Nonsteroidal anti-inflammatory drugs (NSAIDs) are used worldwide and are responsible for several types of drug hypersensitivity reactions (DHRs) in all age groups. The 2 major groups of DHRs to NSAIDs are those induced by immunological mechanisms (selective reactions) and those where inflammatory mediators are released through activation of the prostaglandin-leukotriene pathway without specific immunological recognition (cross-intolerance). In the present review, we focus on cross-intolerance reactions, which are the most frequent DHRs and are becoming a topic of major interest in children and adolescents.

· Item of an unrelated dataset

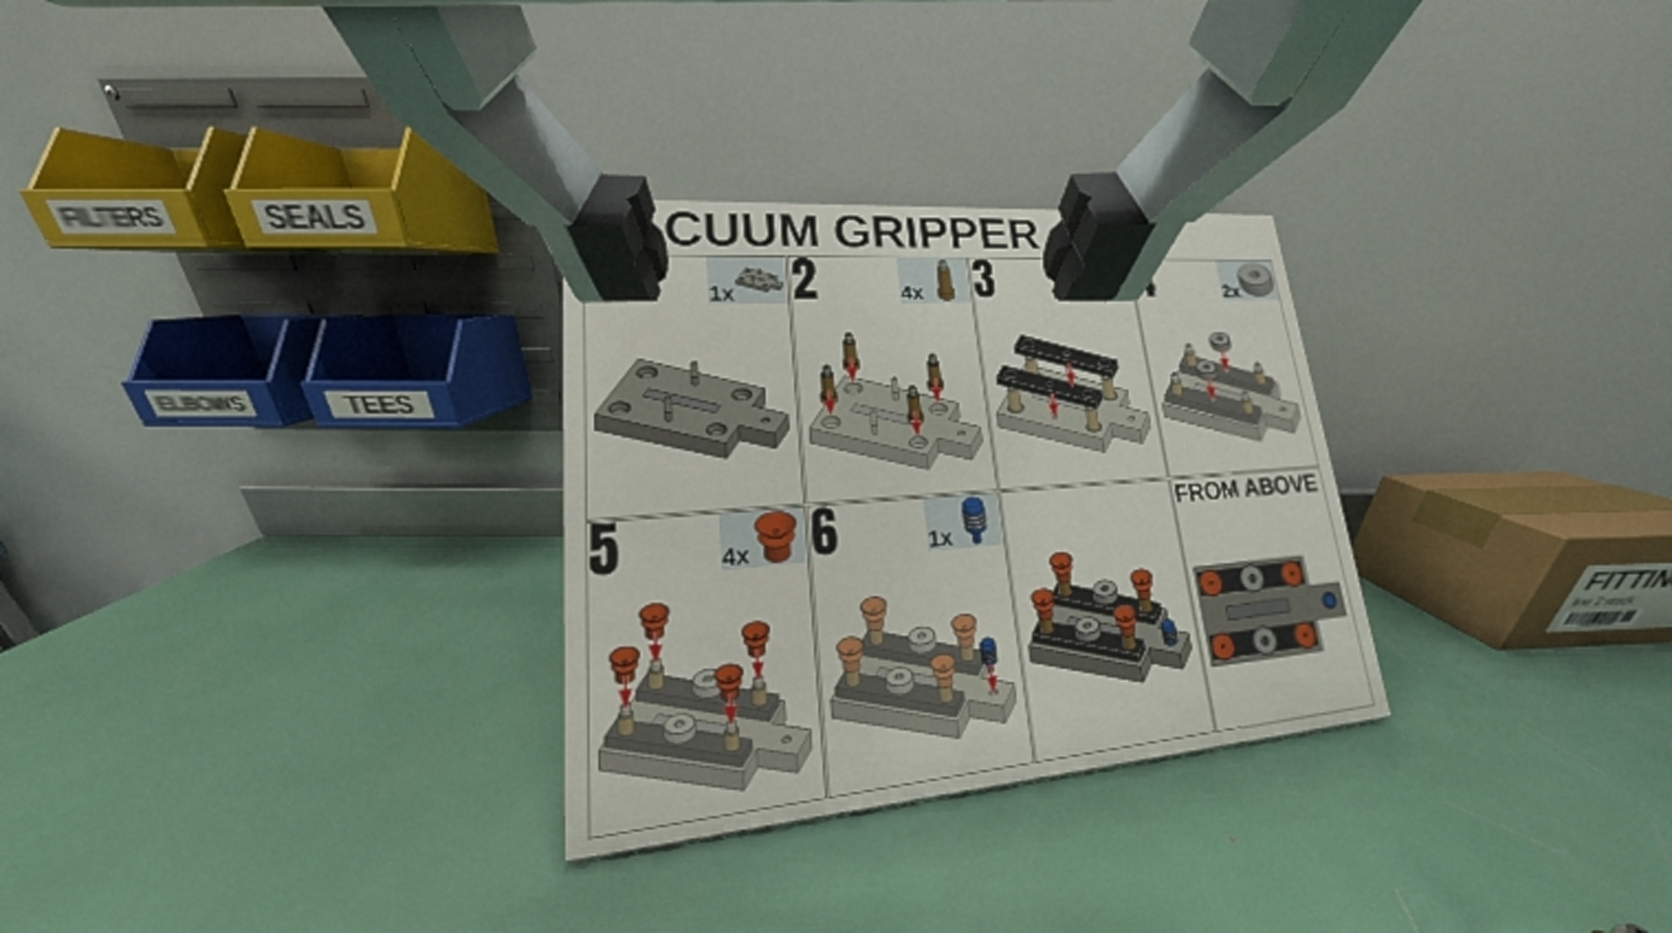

Paracetamol and ibuprofen are the drugs that most frequently cause DHRs in children; other NSAIDs are responsible for reactions in adolescents. In vivo and in vitro tests are of limited diagnostic value, with some exceptions for the less common selective reactions. In cross-intolerance, the clinical history and controlled administration are in many instances the only way to establish a diagnosis and look for alternatives. The clinical history is diagnostic when consistent symptoms occur repeatedly after exposure to NSAIDs with different chemical structures.
Cutaneous and respiratory symptoms often co-occur in young children. The natural history of these reactions in children is unknown, and some patients can develop tolerance over time. Atopy remains a major risk factor for cross-intolerant reactions. The increasing interest in hypersensitivity to NSAIDs with improvements in patient phenotyping and the information provided by pharmacogenetics will improve our understanding and management of these reactions in the near future.

Key words: Hypersensitivity drug reactions. NSAIDs, cross-intolerance. Cysteinyl leukotrienes. NSAID-exacerbated respiratory disease. NSAID-exacerbated cutaneous disease. NSAID-induced urticaria/angioedema.